ただいまサンフランシスコで4月26日の朝7時を迎えています。

本日が最終日となりますが、4日間にわたりマルケト社が主催するMarketing Nation Summit 2017に参加してきました。熱気冷めやらない中で、ひとまずの感想を書きたいと思います。

言うまでもなく、今日多くのマーケターは購買担当者・消費者の行動の変化に合わせ、より多くのマーケティング活動を行う必要がでてきました。こうした変化の中でテクノロジーの・マーケティングテクノロジーの進化は、多くのマーケターの活動を支える実行基盤を提供しています。

購買担当者・消費者の変化はまだまだ続きます。1日に60億を超えるソーシャル上でのコミュニケーションが行われる時代。ブランドよりも、口コミのほうが強く耳に届く時代。購買担当者・消費者は好きなブランドには自分のことをもっと知ってもらいたいと思うはずです。そして自分にあわせたメッセージを届けてほしいと願っているはずです。まさにBuyerを中心とした時代です。

こうした中でマーケターは何をしていくべきなのでしょうか?? KeynoteでマルケトCEOのSteveは次のように言います。

"購買担当者・消費者は、より自分を個人・ヒトとして扱われたいと思っています。そうした購買担当者・消費者に対してマーケターの皆さんは価値のある存在になりたいと思いませんか?価値を感じてもらえていないとして、そのことに気づいていますか?
購買担当者・消費者のためにシゴトをしましょう。今日は購買担当者・消費者の声のほうがブランドより強く耳に響きます。購買担当者・消費者の時代がきています。仮にオプトアウトをした購買担当者・消費者がいたとしても、好きなブランドからの自分に合わせたメッセージを継続的に求めているのです"


私も日々のクライアントワークの中で、マーケティングのコミュニケーションリミット(通信制限)はどのように考えるべきですか? と聞かれることがよくあります。そのときは決まって、そこに絶対的な基準はなく受け手側がそのコミュニケーションを好意的に捉えるかどうかが問題です、と答えるようにしています。同じブランドから、1日に何通のメールが来ても、モバイルアプリ上でメッセージが出てきたとしても、ネット検索していても広告が表示されたとしても、受け手がそのコミュニケーションを好意的に捉えるかどうかが全てだと考えます。(Spammyではなく!)

今回のイベントでは「Marketing」ではなく「Engagement」という言葉が多く使われています。「Engagement」という言葉は、ある会社・ブランドからの一方的なマーケティング活動の送り手・受け手というのではなく、購買担当者・消費者に寄り添った・かみ合ったコミュニケーションが実行されている社会を想像して多用されているのでしょう。

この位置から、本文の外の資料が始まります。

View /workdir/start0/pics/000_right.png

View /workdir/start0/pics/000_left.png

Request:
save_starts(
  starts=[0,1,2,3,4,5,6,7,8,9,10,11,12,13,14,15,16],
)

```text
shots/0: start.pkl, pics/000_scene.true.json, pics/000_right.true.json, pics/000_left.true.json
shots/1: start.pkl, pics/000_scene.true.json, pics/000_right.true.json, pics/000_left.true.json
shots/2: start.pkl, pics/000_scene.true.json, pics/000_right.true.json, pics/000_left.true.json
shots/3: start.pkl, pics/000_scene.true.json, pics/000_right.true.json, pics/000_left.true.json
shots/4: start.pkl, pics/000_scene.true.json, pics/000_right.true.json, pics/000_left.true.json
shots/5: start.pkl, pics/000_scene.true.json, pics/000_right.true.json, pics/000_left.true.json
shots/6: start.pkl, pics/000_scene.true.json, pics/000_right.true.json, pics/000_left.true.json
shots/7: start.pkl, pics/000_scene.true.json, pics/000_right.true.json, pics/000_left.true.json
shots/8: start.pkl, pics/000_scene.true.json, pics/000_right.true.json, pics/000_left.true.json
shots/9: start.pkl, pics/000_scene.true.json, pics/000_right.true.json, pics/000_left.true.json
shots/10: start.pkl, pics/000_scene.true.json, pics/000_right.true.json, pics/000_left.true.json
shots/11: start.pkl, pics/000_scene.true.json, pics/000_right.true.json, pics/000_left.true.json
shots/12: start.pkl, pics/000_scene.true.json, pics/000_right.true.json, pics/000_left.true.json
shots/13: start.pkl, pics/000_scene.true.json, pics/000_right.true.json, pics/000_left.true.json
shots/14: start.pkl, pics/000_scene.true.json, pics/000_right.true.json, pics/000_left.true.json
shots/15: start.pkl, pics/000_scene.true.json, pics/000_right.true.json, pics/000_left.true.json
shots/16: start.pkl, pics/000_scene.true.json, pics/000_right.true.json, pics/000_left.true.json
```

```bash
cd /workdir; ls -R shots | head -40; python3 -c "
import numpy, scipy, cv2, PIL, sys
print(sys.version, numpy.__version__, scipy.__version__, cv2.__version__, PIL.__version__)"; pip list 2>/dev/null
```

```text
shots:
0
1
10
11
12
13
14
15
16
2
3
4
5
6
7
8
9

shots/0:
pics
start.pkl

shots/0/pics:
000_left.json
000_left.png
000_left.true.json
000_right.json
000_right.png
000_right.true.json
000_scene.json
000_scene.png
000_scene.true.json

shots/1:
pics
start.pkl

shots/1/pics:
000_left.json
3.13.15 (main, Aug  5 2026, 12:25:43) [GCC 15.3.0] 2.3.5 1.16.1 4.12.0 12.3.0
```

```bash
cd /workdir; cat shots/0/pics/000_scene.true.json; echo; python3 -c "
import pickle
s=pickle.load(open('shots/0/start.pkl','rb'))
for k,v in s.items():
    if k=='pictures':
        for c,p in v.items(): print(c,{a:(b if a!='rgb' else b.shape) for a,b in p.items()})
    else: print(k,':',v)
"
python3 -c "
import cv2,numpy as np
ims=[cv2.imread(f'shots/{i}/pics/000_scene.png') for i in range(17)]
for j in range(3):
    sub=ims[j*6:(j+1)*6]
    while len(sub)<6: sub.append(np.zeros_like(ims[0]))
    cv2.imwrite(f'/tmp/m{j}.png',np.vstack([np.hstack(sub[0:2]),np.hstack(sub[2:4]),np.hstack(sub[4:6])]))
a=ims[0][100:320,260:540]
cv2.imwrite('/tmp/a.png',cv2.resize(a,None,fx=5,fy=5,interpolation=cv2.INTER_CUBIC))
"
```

さて、こうした前提の中で具体的にマーケターは何をしていけばよいのでしょうか。私自身は今年2回目のUSのマーケティングイベントの参加になりますが、アメリカのマーケティングから学びたいポイントは、下記の図にまとめたマーケティングの実行レベルモデルを、何をすれば日本国内で現実的に向上していけるのか、そのきっかけを得ることです。

Engagement社会が到来し、テクノロジーが進化することで、マーケターが「しなければいけないこと・できること」はどんどん増えていきます。

しかし一人の人間が健全な状態で働ける時間は約160時間/月であることは変わりません。(もっと働けるでしょ、というハードワーカーの方からのご指摘はさておき)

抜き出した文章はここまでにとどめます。